Although the rate of throat cancer has increased, especially among men, many people know incredibly little about the symptoms, causes and risks of head and neck cancers, according to recent survey findings in the journal JAMA Otolaryngology and reported by
For the online questionnaire, researchers at Yale University School of Medicine asked 2,126 adults about their knowledge of head and neck cancers. Turns out, the vast majority of respondents knew almost nothing about the symptoms of the diseases. (Signs of head or neck cancers can include a sore throat, voice changes, difficulty swallowing, mouth lesions that don’t heal and neck lumps.)

What’s more, less than one percent of those surveyed identified HPV as a risk factor for neck or throat cancer. That’s troubling, said researchers, because even though head and neck cancers overall have been on the decline, rates of the diseases associated with sexually transmitted infections (STIs) have tripled over the last two decades.

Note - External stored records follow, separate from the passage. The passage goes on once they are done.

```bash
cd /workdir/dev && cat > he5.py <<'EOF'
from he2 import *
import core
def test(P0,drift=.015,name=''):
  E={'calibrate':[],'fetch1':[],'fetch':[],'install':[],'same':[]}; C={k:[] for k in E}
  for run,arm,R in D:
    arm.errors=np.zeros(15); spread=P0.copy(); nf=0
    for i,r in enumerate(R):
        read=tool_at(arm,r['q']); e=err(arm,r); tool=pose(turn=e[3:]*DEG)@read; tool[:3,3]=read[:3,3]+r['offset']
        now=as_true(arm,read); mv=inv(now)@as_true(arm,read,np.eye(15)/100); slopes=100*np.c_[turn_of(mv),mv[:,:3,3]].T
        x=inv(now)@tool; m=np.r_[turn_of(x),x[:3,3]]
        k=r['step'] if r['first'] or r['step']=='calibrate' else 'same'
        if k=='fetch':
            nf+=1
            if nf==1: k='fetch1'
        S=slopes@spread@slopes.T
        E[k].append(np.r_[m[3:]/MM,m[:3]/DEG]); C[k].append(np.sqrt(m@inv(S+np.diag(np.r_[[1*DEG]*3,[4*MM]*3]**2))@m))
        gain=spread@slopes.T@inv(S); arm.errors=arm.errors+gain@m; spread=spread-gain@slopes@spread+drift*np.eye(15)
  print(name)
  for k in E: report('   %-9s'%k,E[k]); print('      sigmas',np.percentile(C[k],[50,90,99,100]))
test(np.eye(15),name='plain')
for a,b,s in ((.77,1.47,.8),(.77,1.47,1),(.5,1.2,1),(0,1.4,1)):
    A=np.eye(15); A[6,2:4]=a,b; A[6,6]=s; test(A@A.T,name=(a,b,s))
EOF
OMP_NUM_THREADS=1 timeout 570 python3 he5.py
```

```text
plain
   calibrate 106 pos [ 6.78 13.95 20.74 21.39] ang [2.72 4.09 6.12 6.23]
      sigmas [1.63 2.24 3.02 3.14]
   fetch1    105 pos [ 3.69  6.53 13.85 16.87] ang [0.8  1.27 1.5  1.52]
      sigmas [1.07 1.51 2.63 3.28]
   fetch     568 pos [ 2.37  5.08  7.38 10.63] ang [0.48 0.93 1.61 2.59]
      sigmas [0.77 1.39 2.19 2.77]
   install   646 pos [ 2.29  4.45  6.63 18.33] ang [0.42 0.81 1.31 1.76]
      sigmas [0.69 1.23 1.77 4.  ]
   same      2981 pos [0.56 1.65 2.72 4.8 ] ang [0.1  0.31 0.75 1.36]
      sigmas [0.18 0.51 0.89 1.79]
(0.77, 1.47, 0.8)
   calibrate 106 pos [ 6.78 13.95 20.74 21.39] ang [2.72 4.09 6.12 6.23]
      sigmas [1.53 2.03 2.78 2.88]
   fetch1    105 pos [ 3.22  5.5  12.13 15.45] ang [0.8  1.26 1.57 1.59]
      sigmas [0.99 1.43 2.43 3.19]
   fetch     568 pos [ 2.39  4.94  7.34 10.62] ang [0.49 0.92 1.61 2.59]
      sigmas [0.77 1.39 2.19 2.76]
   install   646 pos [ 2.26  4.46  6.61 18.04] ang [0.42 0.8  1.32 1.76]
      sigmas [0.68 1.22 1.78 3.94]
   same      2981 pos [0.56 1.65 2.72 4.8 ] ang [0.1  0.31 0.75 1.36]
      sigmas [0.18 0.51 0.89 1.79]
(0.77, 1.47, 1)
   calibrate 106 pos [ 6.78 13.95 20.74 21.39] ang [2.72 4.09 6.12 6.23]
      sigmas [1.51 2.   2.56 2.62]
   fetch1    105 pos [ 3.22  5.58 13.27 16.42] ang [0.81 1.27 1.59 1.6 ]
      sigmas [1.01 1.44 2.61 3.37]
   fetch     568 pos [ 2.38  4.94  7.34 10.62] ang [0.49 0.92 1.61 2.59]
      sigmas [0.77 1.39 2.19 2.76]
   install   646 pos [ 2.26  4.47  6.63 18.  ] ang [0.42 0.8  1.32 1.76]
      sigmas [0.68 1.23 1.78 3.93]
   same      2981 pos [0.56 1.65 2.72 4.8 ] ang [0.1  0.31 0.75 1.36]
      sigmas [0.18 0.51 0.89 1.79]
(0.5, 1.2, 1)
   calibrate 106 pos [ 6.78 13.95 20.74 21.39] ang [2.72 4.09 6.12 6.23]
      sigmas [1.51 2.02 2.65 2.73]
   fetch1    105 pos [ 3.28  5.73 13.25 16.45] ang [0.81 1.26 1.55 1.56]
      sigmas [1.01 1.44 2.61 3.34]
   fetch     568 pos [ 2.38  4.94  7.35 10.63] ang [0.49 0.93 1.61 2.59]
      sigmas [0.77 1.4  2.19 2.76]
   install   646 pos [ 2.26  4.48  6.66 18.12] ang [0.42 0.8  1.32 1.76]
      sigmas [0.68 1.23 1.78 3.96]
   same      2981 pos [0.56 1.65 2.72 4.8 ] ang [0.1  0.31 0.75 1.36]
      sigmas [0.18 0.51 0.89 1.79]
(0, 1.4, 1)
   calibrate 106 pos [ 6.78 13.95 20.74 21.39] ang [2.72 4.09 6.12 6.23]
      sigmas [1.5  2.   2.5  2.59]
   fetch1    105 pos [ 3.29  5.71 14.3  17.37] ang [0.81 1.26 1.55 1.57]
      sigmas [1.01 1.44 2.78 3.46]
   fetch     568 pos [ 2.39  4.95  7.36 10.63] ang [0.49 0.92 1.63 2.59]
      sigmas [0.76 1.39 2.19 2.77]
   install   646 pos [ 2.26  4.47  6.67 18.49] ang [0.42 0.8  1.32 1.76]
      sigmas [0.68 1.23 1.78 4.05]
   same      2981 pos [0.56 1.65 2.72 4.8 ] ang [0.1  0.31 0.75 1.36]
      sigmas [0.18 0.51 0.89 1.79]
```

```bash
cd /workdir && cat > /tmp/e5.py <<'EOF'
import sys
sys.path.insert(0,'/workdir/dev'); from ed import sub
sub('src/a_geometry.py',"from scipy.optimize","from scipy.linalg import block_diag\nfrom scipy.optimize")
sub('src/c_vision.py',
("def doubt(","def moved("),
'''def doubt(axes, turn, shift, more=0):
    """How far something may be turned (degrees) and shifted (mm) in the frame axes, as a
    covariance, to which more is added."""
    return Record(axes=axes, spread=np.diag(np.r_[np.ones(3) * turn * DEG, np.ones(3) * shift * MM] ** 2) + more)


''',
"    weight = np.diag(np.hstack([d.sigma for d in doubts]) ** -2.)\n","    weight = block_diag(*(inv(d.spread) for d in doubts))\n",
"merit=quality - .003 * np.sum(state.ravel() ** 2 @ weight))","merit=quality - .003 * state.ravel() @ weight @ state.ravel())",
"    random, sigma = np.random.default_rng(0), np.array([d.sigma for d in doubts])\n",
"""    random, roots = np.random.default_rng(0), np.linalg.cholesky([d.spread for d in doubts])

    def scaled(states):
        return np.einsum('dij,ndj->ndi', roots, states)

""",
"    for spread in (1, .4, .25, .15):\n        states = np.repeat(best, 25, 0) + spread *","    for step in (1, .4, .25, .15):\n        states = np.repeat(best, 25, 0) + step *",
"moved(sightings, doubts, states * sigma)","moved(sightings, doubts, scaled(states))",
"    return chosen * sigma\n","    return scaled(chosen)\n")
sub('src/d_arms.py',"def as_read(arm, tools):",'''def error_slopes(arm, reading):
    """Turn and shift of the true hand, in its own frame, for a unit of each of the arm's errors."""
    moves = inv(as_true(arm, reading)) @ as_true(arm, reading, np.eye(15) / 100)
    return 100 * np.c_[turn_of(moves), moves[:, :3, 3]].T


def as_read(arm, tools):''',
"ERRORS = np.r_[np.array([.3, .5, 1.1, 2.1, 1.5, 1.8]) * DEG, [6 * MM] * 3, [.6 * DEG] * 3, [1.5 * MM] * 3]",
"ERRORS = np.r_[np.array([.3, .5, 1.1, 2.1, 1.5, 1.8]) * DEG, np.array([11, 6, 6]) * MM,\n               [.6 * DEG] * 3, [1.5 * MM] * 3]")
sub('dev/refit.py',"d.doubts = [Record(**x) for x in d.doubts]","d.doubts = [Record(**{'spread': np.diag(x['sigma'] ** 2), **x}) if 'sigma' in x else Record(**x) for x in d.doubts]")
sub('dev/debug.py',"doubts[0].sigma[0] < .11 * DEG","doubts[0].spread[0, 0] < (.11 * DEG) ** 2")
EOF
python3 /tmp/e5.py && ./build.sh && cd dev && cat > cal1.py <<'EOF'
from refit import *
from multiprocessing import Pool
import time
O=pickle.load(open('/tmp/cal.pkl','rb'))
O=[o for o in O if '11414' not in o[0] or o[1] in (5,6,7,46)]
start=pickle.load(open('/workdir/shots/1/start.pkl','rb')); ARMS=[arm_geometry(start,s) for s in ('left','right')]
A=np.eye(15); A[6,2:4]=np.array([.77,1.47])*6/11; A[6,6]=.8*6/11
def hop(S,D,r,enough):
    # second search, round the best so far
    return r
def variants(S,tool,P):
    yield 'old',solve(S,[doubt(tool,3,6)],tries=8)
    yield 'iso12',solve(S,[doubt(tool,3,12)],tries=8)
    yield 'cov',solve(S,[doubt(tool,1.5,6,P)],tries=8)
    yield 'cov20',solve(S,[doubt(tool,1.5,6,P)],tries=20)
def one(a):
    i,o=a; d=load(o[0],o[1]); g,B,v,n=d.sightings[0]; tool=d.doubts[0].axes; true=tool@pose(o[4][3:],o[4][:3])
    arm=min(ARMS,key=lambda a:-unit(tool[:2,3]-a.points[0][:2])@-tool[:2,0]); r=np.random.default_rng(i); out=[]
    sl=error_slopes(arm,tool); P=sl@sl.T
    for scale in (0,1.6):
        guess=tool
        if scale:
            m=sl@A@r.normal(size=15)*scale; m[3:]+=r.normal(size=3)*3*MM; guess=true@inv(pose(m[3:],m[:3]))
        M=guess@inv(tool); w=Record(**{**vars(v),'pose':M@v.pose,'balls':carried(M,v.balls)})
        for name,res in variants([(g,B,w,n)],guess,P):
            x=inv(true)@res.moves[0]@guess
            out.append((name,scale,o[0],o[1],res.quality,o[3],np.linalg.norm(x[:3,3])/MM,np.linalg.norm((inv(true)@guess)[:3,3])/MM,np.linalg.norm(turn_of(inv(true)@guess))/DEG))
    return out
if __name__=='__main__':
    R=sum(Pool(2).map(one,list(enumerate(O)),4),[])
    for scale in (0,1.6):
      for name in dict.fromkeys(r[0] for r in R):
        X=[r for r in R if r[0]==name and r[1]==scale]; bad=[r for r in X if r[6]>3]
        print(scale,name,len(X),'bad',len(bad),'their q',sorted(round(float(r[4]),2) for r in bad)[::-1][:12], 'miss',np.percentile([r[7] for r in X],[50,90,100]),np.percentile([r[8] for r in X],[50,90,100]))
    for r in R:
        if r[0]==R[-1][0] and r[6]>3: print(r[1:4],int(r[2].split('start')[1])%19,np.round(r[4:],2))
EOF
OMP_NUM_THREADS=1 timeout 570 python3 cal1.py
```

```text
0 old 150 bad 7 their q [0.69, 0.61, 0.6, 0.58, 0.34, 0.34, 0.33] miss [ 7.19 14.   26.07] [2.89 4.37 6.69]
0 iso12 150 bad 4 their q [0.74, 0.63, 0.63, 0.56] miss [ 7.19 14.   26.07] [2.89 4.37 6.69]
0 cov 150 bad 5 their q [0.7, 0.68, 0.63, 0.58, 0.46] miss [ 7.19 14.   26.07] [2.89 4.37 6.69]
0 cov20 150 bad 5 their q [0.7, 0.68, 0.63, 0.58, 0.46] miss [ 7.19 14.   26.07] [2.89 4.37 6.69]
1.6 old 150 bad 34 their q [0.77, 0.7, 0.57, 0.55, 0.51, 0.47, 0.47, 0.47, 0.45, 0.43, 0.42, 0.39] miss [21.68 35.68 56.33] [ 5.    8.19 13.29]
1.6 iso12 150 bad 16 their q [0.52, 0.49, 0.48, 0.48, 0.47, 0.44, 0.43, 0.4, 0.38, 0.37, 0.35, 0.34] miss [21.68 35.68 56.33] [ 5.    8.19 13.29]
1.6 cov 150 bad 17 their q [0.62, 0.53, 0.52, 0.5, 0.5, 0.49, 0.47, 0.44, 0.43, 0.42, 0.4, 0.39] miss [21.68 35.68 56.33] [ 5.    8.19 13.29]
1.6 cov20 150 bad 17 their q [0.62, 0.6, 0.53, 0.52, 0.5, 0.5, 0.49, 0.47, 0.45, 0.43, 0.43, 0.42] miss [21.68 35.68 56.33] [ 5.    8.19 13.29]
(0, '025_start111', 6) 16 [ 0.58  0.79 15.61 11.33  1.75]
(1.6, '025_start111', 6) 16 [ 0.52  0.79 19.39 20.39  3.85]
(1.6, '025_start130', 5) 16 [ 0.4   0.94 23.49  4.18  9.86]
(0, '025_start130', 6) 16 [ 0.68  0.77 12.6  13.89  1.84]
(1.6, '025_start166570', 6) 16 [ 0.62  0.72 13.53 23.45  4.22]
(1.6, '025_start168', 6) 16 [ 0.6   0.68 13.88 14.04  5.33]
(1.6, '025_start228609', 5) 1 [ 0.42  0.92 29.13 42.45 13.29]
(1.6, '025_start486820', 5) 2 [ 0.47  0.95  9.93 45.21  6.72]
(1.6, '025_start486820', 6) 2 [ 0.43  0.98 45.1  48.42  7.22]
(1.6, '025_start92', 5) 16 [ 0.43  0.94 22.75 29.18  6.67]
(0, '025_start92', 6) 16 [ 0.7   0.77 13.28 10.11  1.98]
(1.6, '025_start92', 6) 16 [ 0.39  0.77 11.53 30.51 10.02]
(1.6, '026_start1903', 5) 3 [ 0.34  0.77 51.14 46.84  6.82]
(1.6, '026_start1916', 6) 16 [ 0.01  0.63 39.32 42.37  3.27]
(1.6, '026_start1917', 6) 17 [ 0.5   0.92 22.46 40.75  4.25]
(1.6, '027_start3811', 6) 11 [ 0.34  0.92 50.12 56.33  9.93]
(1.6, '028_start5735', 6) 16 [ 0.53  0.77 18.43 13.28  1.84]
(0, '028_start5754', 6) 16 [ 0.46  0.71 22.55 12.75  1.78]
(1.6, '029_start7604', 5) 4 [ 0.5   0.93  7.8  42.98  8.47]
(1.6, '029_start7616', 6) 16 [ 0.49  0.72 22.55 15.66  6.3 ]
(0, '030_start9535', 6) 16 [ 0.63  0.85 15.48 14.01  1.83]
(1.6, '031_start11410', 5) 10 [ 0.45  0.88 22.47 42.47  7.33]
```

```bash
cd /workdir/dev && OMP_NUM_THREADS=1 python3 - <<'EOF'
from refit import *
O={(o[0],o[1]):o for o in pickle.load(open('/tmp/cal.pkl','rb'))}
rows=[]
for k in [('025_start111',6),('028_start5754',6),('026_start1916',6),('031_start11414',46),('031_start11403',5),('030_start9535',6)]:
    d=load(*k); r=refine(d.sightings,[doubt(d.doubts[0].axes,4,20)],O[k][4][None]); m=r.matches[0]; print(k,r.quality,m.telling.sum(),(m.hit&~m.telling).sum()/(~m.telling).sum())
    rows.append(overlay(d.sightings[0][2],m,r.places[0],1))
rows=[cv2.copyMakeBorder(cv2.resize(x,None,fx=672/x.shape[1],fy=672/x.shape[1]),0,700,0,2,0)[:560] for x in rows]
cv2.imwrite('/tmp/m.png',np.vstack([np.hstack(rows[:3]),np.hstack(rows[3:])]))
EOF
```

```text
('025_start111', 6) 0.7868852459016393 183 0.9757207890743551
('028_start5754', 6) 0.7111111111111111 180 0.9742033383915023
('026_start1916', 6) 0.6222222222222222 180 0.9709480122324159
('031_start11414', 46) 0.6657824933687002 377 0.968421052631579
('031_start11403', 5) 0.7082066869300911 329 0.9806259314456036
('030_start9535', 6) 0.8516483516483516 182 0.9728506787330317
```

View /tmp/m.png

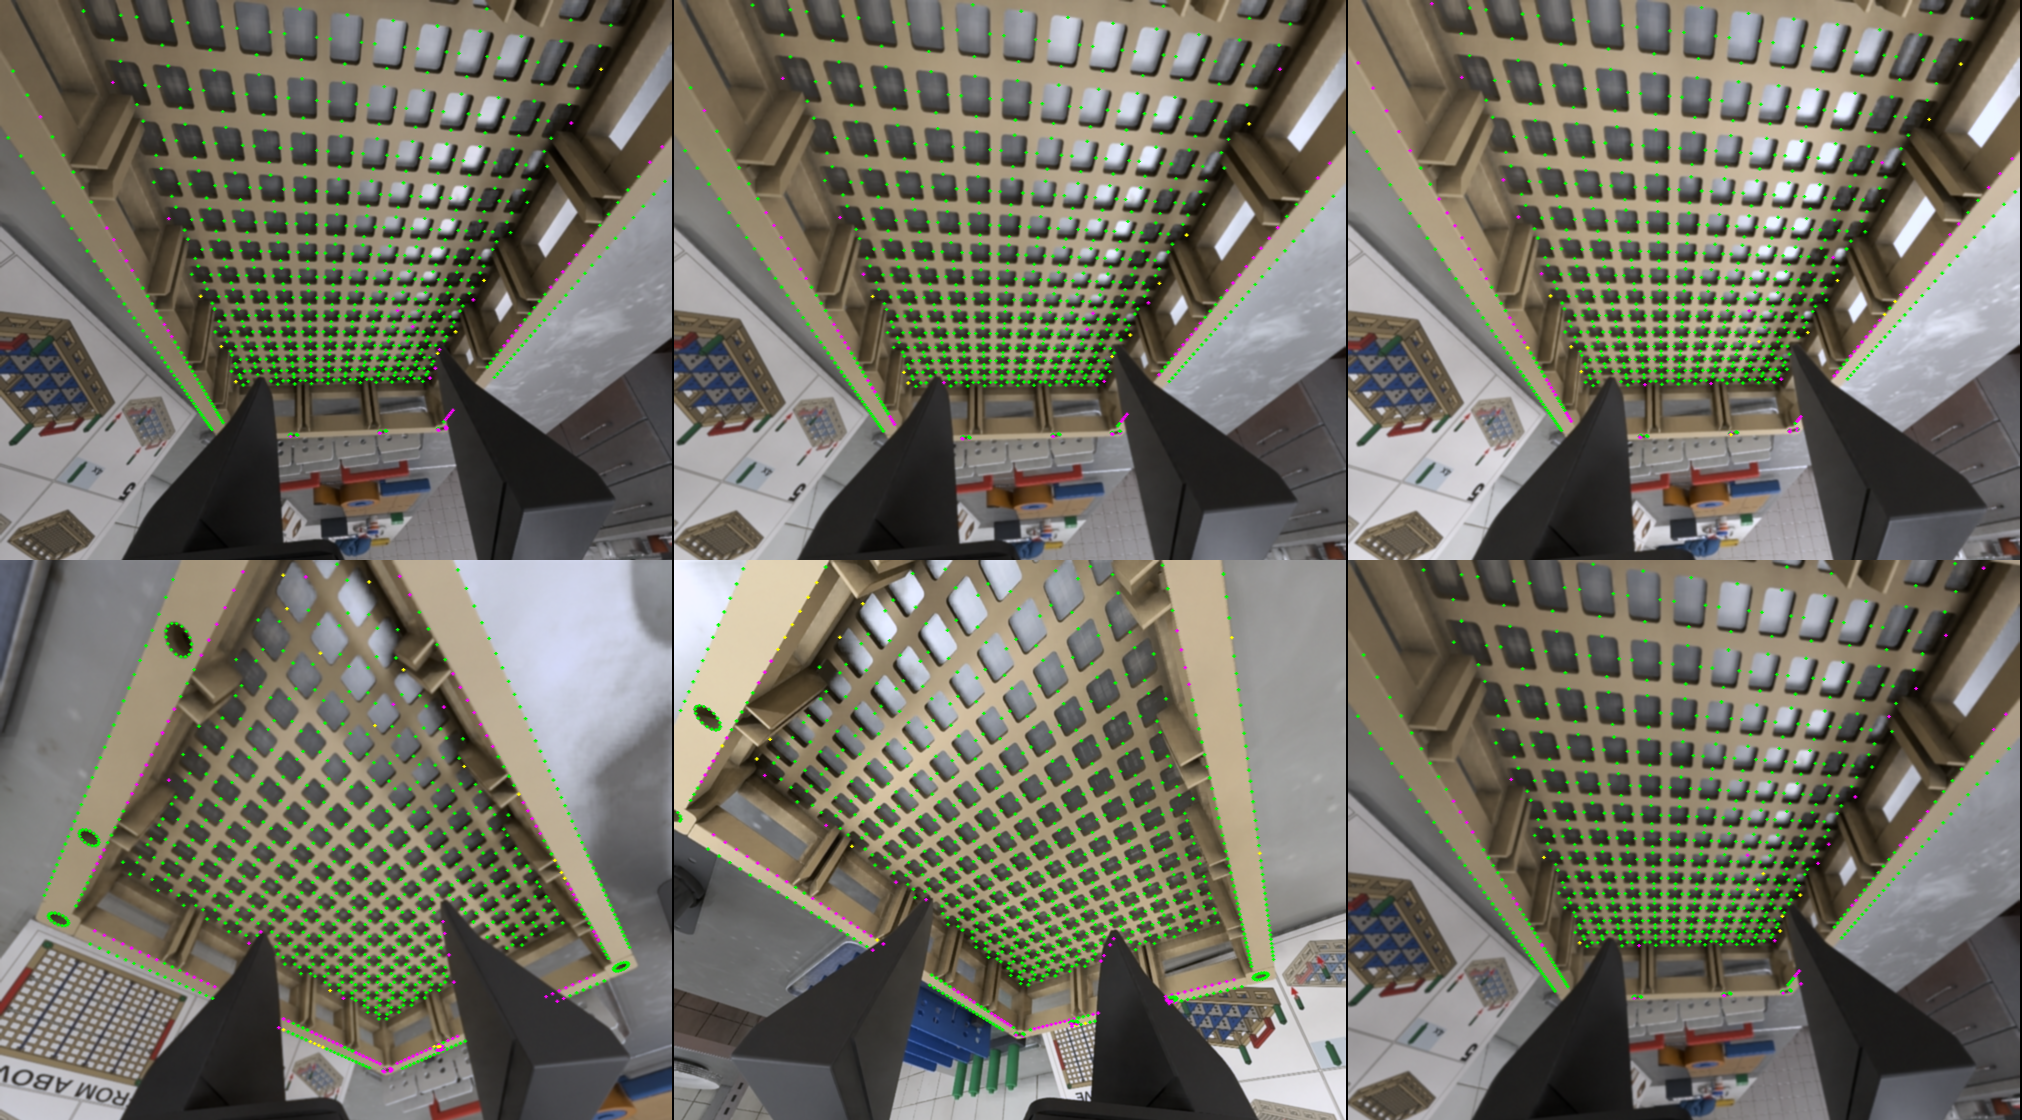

“If people are aware of the risks and the signs and symptoms, they could be diagnosed earlier,” said Benjamin Judson, MD, an assistant professor of surgery at Yale and senior author of the study. What’s more, if you’re diagnosed earlier, you have a much better chance of survival.

HPV can be transmitted through oral sex and cause throat cancer as well as cancer of the voice box, mouth and tongue. (But smoking also causes these cancers.)

Currently, there are two vaccines that reduce the risk of HPV infection, but researchers do not yet know if they can prevent oral infections of the disease.